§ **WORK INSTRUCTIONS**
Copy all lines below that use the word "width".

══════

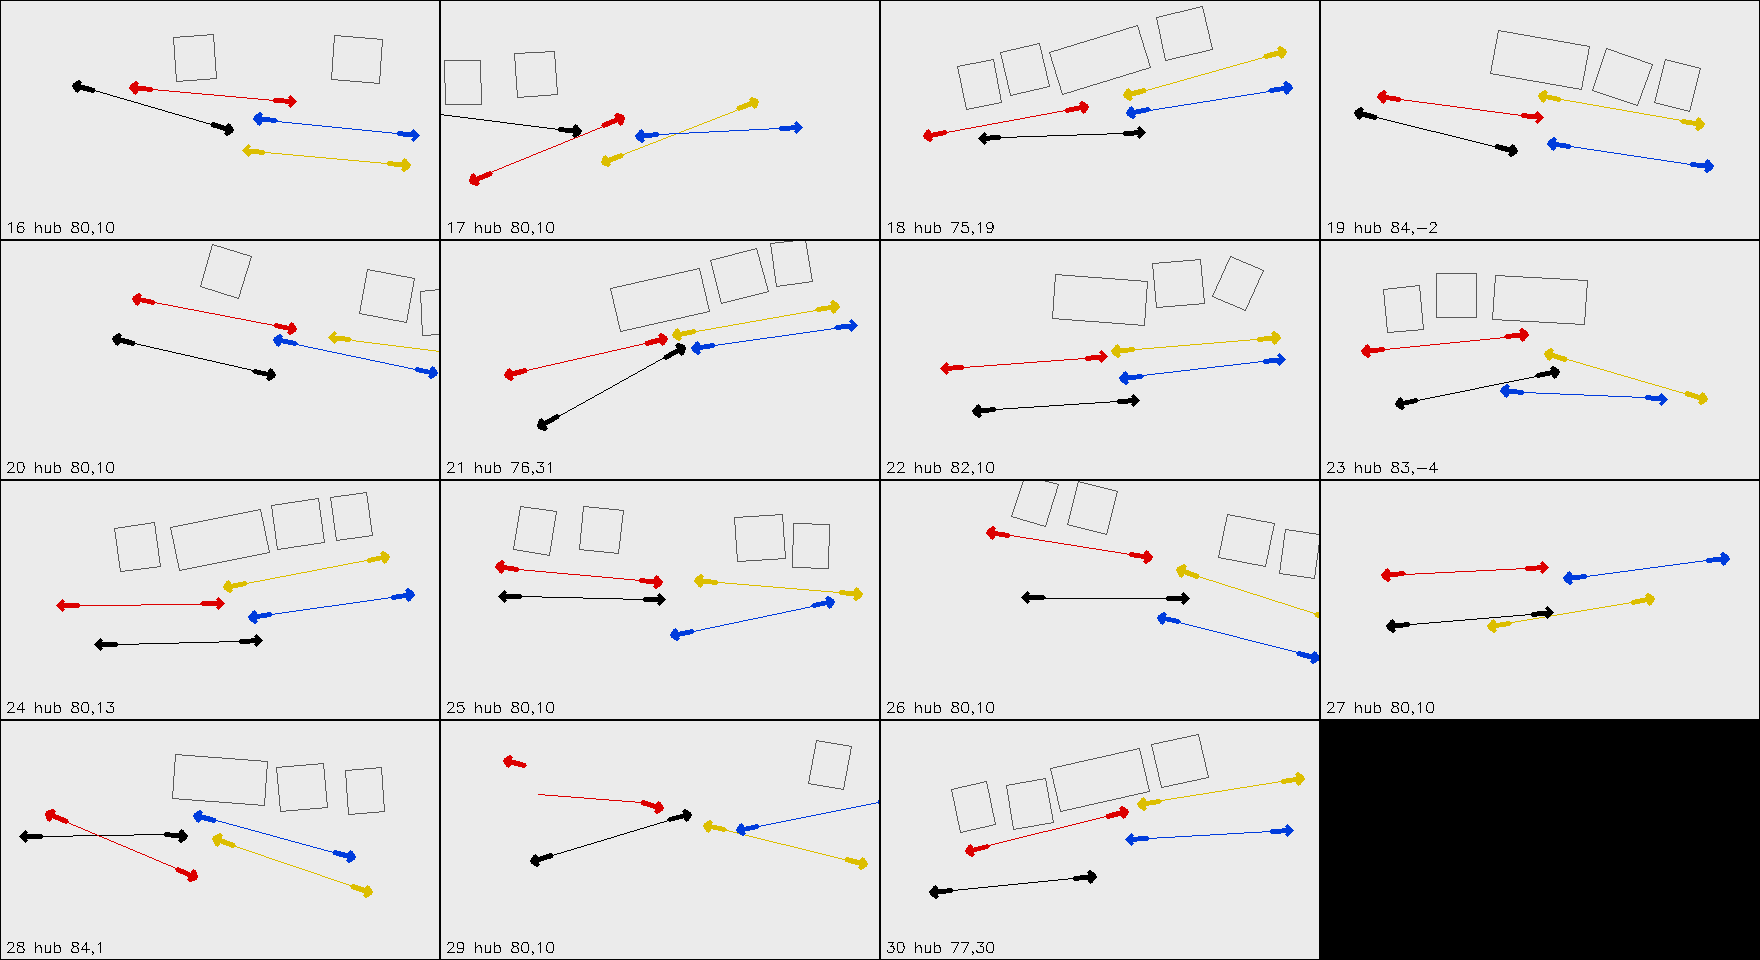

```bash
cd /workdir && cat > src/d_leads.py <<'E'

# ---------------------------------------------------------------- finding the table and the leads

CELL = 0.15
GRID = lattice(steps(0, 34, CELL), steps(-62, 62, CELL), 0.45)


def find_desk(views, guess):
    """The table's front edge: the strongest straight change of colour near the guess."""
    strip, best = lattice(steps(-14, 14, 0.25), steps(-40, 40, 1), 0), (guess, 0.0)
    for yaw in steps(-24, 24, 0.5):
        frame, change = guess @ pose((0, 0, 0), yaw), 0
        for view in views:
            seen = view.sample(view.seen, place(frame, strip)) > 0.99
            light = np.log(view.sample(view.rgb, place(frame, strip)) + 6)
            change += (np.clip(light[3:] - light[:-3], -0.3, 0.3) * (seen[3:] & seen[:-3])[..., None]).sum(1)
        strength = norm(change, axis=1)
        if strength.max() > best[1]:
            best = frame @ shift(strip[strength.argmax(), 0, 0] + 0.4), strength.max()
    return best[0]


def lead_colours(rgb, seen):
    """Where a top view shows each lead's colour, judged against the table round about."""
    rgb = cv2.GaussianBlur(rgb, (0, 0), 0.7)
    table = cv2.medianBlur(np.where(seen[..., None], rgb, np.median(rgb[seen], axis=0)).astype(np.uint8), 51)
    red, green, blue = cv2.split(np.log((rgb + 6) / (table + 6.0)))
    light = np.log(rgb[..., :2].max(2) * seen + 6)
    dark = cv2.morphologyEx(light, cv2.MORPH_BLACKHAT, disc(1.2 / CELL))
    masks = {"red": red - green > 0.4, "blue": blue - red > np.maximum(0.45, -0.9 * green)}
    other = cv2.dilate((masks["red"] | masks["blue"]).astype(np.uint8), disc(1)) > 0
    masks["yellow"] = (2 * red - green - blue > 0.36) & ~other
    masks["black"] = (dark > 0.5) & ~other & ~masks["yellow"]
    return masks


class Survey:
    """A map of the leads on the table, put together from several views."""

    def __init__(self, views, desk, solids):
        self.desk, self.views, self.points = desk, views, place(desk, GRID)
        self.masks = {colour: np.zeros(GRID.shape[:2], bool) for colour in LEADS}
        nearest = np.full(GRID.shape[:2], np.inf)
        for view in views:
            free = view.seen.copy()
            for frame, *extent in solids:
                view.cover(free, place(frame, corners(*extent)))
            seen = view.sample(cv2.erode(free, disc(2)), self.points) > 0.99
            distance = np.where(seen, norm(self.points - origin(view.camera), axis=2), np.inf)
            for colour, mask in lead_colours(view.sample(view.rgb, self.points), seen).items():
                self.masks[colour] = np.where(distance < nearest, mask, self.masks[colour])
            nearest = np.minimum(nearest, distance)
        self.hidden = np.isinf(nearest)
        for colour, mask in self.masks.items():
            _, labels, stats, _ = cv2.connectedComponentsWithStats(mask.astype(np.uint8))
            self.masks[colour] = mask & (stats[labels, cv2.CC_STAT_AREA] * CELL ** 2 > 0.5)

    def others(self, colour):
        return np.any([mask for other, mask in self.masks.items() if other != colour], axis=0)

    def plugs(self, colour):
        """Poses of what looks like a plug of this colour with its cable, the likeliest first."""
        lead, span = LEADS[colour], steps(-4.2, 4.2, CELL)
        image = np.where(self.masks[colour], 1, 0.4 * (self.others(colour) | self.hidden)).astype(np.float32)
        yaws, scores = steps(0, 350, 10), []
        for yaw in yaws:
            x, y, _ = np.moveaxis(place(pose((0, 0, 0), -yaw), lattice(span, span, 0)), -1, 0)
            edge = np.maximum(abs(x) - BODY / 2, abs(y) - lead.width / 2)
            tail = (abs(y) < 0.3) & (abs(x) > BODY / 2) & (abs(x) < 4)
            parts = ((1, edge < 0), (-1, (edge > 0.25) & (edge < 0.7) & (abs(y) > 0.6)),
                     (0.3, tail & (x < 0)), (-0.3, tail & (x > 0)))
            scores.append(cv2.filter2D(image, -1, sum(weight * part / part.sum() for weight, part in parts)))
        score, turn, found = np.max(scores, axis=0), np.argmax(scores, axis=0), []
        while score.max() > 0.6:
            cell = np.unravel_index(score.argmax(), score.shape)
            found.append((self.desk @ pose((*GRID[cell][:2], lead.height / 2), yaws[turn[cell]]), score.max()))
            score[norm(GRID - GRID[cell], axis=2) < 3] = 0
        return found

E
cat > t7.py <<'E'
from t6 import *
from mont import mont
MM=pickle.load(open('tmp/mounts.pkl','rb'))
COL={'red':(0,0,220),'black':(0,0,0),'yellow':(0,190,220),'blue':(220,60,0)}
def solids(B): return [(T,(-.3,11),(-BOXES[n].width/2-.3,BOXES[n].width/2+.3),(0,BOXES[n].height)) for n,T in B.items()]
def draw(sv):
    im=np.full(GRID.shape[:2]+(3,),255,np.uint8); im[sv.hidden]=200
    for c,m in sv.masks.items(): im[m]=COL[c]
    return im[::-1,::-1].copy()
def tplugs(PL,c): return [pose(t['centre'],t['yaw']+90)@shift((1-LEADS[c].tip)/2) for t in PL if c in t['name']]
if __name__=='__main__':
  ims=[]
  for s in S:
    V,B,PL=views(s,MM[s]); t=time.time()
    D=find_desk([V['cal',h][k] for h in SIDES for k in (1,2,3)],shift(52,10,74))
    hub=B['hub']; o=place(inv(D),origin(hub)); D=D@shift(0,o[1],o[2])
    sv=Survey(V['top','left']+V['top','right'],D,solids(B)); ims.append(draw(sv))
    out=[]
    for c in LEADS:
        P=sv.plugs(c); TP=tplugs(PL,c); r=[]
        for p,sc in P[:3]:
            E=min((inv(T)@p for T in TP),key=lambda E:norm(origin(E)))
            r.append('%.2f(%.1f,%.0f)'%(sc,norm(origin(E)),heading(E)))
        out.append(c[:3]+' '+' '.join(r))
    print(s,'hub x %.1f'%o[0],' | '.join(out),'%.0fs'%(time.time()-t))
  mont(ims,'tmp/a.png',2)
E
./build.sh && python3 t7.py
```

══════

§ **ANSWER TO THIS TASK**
            edge = np.maximum(abs(x) - BODY / 2, abs(y) - lead.width / 2)
def solids(B): return [(T,(-.3,11),(-BOXES[n].width/2-.3,BOXES[n].width/2+.3),(0,BOXES[n].height)) for n,T in B.items()]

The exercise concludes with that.